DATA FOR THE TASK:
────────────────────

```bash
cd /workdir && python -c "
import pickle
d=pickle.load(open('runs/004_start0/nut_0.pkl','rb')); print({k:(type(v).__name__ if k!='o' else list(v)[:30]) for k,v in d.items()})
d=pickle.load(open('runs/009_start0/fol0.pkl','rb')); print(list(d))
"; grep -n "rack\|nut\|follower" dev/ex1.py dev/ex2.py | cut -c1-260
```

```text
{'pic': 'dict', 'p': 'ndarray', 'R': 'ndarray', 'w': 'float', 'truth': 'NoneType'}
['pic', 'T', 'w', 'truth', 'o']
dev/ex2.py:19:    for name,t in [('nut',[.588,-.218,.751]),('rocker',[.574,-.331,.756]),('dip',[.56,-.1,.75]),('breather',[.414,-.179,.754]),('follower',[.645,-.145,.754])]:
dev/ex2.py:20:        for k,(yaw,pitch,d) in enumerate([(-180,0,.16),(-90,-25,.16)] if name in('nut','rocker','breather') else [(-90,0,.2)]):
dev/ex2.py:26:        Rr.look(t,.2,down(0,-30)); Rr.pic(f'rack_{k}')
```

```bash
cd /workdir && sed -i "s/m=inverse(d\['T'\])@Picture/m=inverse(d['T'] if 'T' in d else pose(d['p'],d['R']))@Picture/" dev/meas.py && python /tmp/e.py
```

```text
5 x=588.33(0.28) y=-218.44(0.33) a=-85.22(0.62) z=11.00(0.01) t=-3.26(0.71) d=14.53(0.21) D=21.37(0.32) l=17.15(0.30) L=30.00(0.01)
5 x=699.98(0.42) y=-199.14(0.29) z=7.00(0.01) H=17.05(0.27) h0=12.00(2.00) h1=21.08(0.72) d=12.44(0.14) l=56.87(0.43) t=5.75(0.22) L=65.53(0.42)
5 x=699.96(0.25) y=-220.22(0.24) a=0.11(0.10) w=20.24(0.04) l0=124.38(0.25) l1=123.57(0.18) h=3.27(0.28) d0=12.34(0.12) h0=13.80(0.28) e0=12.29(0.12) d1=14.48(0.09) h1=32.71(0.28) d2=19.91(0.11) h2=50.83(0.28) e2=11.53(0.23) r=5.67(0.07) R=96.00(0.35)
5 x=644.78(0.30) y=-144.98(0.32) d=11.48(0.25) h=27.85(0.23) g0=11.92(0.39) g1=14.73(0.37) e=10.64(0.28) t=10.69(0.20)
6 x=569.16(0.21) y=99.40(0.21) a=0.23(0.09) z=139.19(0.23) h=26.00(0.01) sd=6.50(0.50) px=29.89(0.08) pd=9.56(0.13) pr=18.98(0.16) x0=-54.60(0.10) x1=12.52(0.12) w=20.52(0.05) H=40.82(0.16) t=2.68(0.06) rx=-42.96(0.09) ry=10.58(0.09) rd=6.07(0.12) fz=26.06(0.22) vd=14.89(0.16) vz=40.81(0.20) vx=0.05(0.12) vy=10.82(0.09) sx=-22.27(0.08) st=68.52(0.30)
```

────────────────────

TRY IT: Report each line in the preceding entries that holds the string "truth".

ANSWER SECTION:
{'pic': 'dict', 'p': 'ndarray', 'R': 'ndarray', 'w': 'float', 'truth': 'NoneType'}
['pic', 'T', 'w', 'truth', 'o']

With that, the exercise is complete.